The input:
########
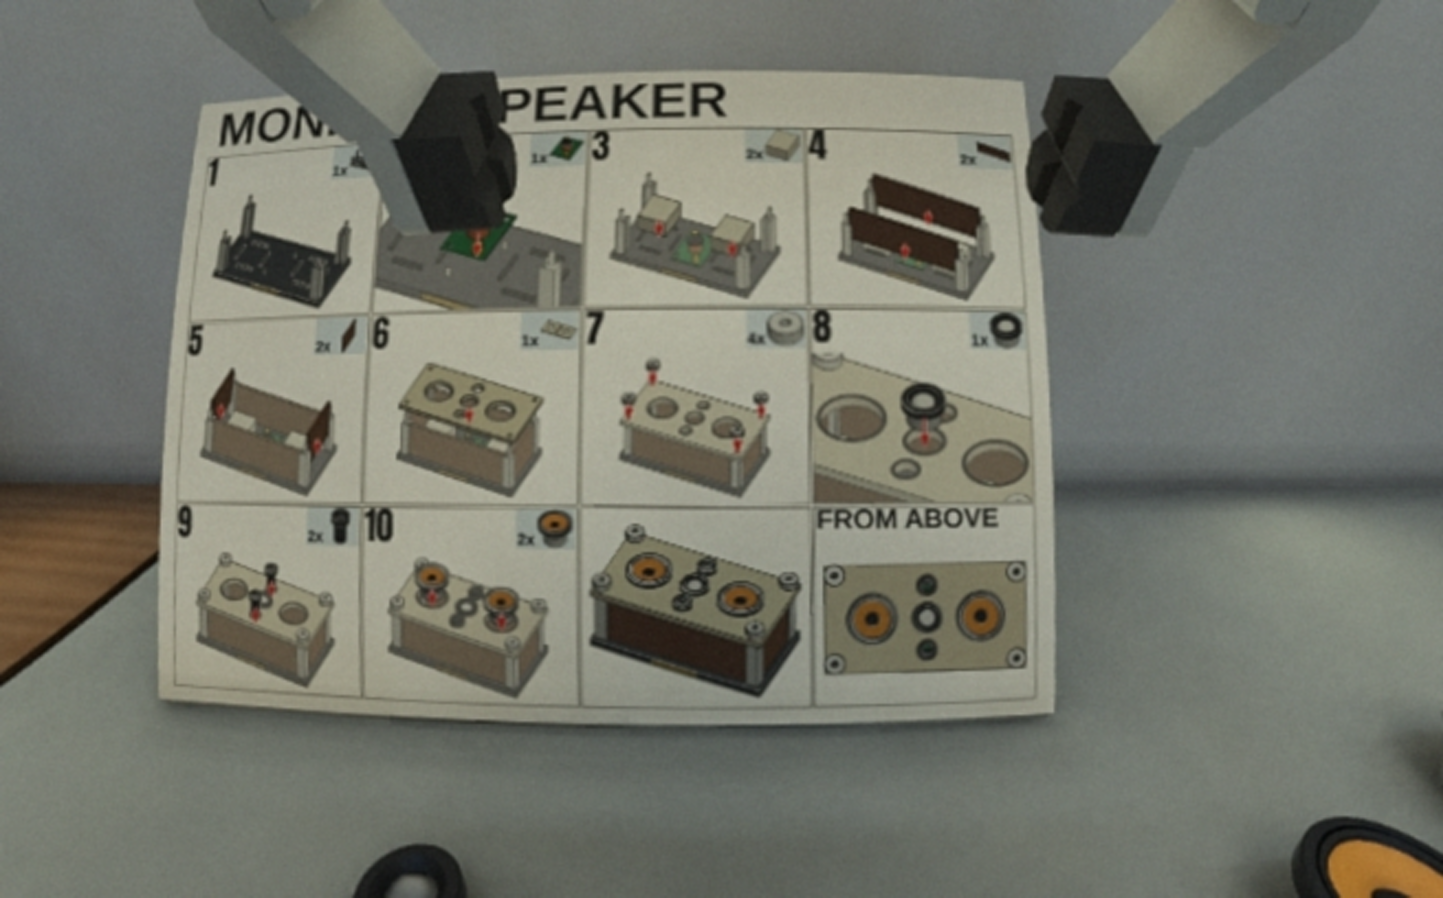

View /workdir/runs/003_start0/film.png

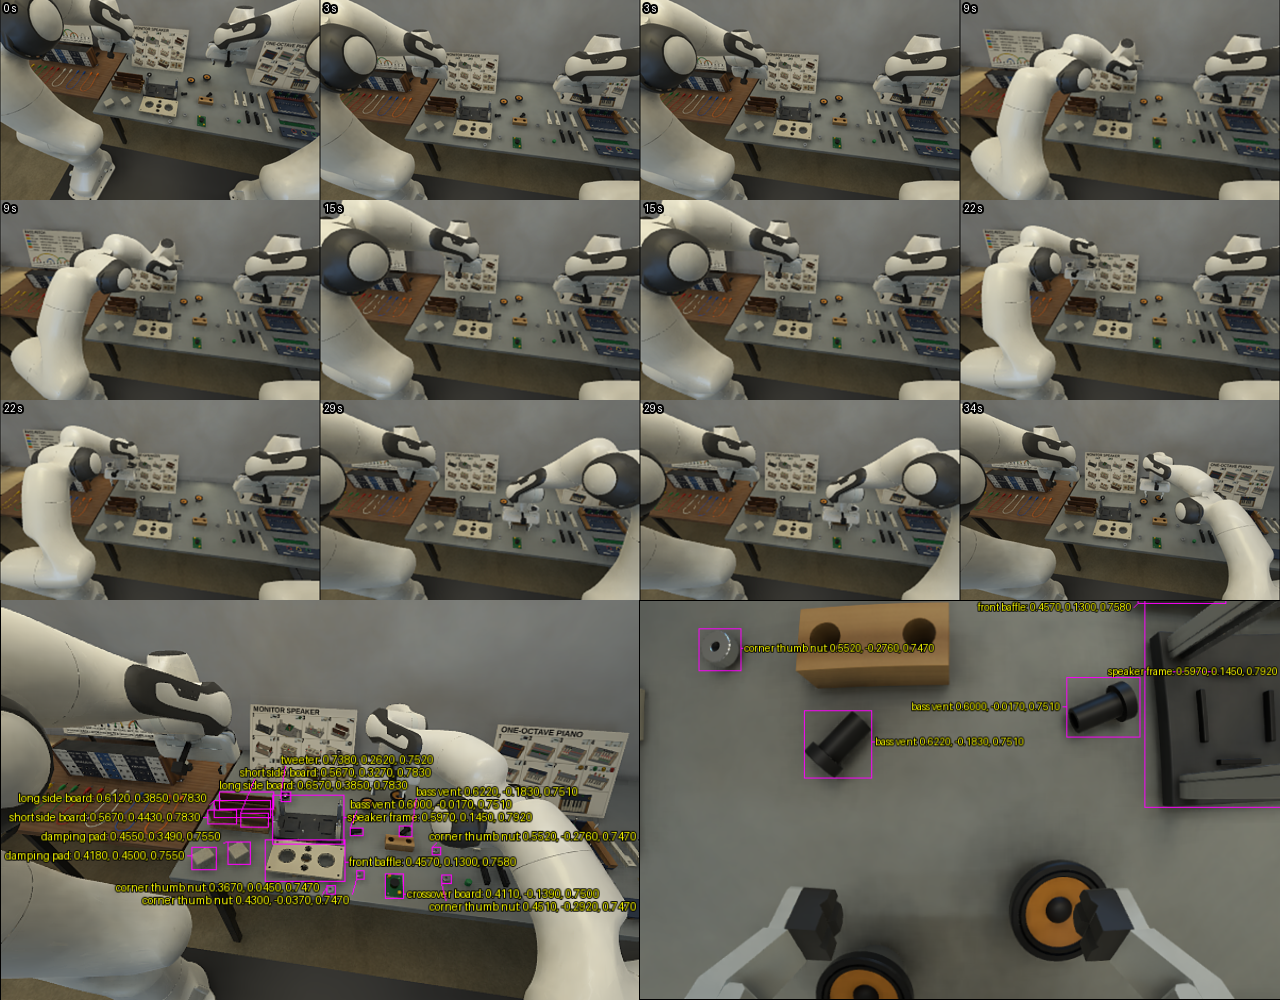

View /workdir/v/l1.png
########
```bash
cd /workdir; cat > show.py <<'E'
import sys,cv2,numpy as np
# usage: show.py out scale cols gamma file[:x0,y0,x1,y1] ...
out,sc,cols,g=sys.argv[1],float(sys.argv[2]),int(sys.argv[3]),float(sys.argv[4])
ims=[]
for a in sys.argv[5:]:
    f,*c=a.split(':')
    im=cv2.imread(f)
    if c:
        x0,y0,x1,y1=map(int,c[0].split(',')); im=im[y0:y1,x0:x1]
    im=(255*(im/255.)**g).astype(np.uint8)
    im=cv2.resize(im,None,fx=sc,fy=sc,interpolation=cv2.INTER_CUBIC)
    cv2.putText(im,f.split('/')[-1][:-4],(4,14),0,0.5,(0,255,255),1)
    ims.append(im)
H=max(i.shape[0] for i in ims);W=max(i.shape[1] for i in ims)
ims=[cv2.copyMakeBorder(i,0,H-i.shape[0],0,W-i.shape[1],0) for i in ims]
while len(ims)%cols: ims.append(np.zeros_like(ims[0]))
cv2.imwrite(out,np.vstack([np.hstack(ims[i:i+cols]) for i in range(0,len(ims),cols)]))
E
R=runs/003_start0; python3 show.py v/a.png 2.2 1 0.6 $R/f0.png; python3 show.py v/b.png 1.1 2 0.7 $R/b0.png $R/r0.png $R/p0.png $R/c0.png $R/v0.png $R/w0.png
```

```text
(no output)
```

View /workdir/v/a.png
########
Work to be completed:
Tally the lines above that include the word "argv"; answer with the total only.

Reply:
2